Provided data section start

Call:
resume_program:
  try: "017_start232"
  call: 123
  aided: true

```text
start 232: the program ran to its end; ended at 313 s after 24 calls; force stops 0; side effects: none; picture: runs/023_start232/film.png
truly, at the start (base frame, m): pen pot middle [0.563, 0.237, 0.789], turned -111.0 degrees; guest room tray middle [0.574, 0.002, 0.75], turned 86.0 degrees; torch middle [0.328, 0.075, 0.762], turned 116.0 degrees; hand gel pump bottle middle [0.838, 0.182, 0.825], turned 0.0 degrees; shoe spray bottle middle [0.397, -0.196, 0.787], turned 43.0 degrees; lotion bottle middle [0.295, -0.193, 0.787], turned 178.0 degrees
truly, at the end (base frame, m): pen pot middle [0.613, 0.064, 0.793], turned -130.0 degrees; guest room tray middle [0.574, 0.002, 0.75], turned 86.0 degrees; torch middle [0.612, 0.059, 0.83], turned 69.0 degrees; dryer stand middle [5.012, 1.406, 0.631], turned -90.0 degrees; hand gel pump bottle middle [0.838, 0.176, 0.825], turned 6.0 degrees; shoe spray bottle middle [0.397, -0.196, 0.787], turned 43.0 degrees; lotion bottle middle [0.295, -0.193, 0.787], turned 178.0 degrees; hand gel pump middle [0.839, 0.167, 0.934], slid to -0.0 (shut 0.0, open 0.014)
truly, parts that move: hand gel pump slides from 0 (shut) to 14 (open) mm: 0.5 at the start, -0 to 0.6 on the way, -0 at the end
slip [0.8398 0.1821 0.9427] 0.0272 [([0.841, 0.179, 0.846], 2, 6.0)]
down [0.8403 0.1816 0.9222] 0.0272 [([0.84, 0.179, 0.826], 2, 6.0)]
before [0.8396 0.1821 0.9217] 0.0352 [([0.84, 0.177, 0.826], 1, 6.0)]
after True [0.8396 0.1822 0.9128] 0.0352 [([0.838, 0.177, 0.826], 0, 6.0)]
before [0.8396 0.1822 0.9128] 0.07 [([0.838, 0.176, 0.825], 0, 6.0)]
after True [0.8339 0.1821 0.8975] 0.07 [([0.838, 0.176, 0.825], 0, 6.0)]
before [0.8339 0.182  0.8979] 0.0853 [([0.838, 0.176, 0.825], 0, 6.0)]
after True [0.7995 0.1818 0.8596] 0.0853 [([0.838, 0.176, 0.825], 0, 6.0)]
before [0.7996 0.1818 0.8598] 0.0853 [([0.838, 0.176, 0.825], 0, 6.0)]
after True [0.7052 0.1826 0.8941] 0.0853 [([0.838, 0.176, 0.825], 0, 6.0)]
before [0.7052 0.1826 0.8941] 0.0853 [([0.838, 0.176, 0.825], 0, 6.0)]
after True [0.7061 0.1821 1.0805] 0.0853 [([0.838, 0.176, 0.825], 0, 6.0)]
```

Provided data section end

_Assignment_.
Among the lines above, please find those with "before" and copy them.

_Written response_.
before [0.8396 0.1821 0.9217] 0.0352 [([0.84, 0.177, 0.826], 1, 6.0)]
before [0.8396 0.1822 0.9128] 0.07 [([0.838, 0.176, 0.825], 0, 6.0)]
before [0.8339 0.182  0.8979] 0.0853 [([0.838, 0.176, 0.825], 0, 6.0)]
before [0.7996 0.1818 0.8598] 0.0853 [([0.838, 0.176, 0.825], 0, 6.0)]
before [0.7052 0.1826 0.8941] 0.0853 [([0.838, 0.176, 0.825], 0, 6.0)]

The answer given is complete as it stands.